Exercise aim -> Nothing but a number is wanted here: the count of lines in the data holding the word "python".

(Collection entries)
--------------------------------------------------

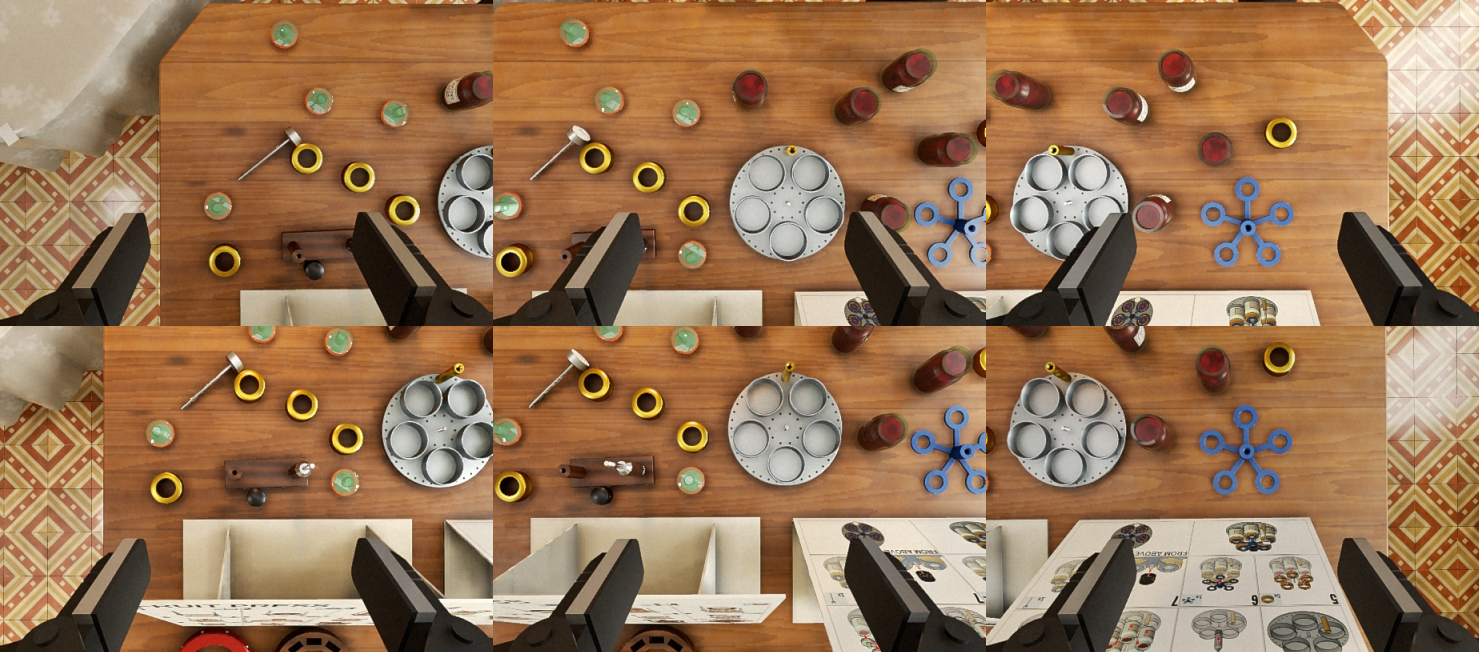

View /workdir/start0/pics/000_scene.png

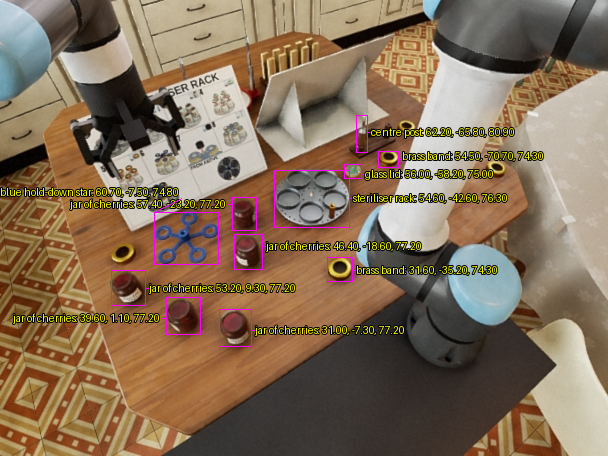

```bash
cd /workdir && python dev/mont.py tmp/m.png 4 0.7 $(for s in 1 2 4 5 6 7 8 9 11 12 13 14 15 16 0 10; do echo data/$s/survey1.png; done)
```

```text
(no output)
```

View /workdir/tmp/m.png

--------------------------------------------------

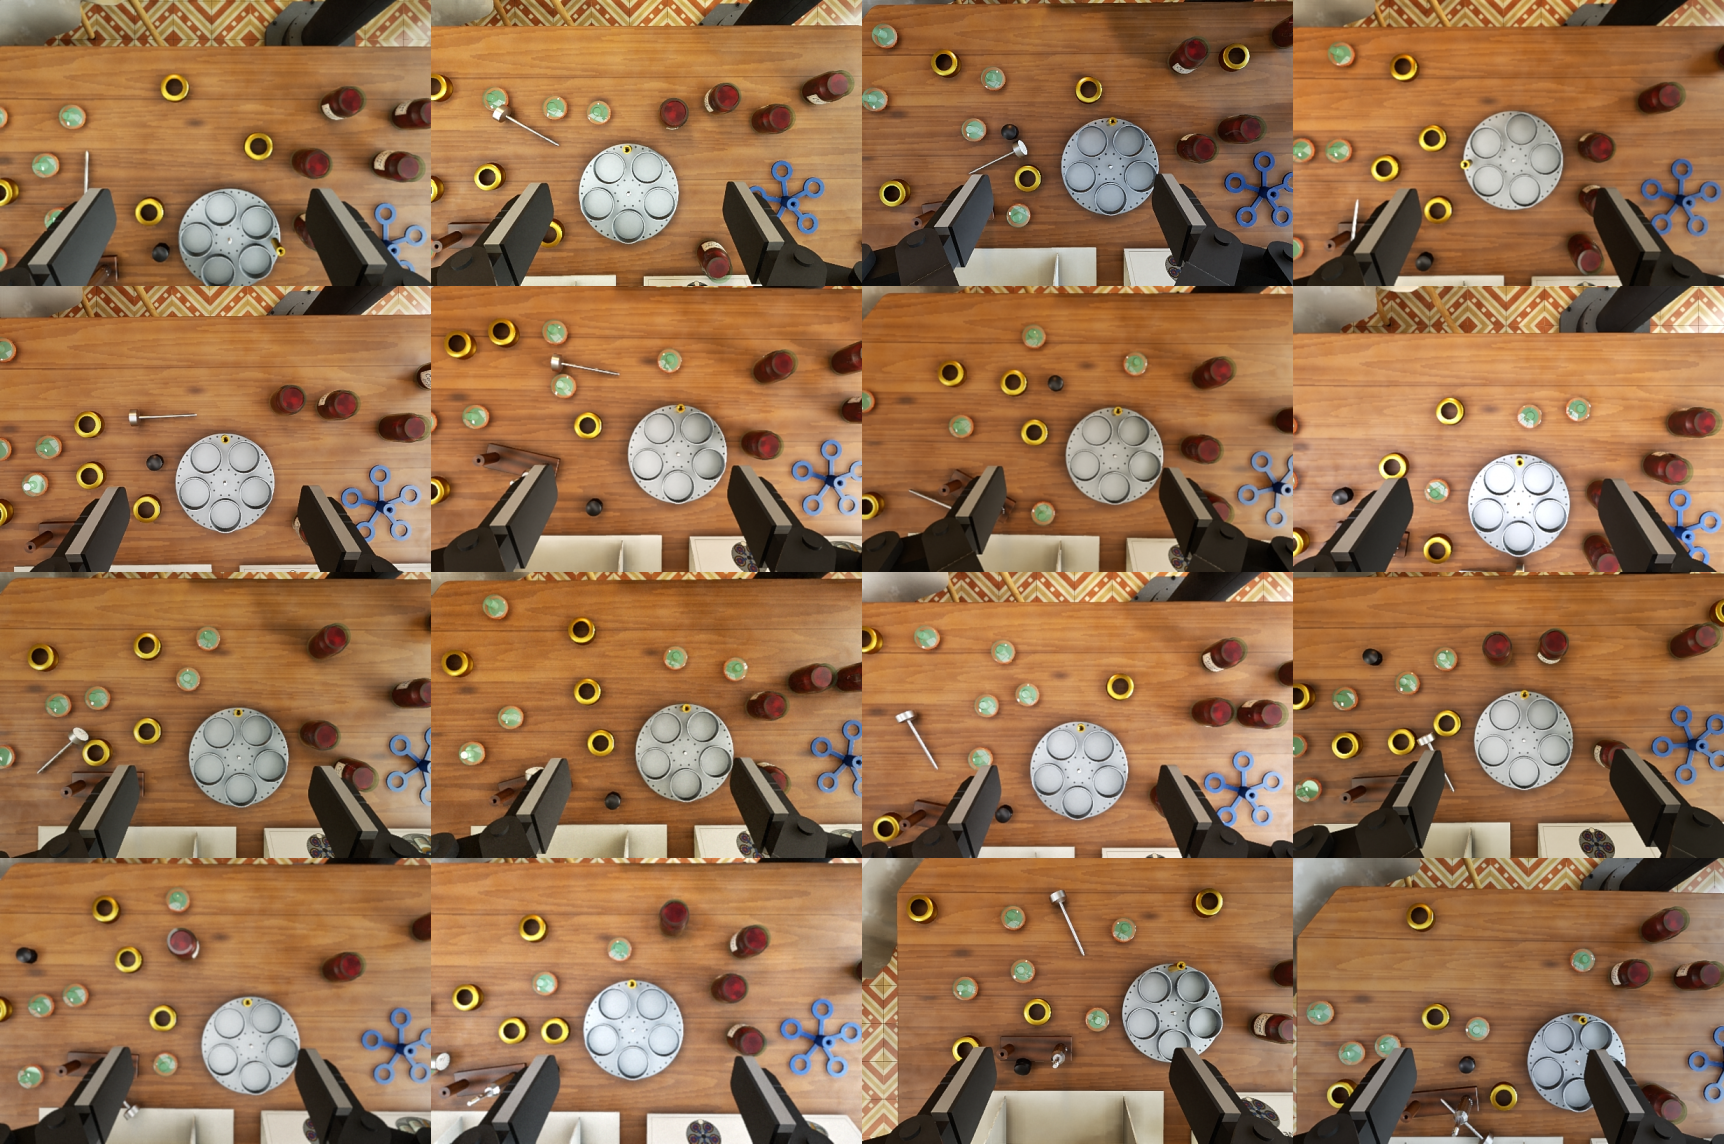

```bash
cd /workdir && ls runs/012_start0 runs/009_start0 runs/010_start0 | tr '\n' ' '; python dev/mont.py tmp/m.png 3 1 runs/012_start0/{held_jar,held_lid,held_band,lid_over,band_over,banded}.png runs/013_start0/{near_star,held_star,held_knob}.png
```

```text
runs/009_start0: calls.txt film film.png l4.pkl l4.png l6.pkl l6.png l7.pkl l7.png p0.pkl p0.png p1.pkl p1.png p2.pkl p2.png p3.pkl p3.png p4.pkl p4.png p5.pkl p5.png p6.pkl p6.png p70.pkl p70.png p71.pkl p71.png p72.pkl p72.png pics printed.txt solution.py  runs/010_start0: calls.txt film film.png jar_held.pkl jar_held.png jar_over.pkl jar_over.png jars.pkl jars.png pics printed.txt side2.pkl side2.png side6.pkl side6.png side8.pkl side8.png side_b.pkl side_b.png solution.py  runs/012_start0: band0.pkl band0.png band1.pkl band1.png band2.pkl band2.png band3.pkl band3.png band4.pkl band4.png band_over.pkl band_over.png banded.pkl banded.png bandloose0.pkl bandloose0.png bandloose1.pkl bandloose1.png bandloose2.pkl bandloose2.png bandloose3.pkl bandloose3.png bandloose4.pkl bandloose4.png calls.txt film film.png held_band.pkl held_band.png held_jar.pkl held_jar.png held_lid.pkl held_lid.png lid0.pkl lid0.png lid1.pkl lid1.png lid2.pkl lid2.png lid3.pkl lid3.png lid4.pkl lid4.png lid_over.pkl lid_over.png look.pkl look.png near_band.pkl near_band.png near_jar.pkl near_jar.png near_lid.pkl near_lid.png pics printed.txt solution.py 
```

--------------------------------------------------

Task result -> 2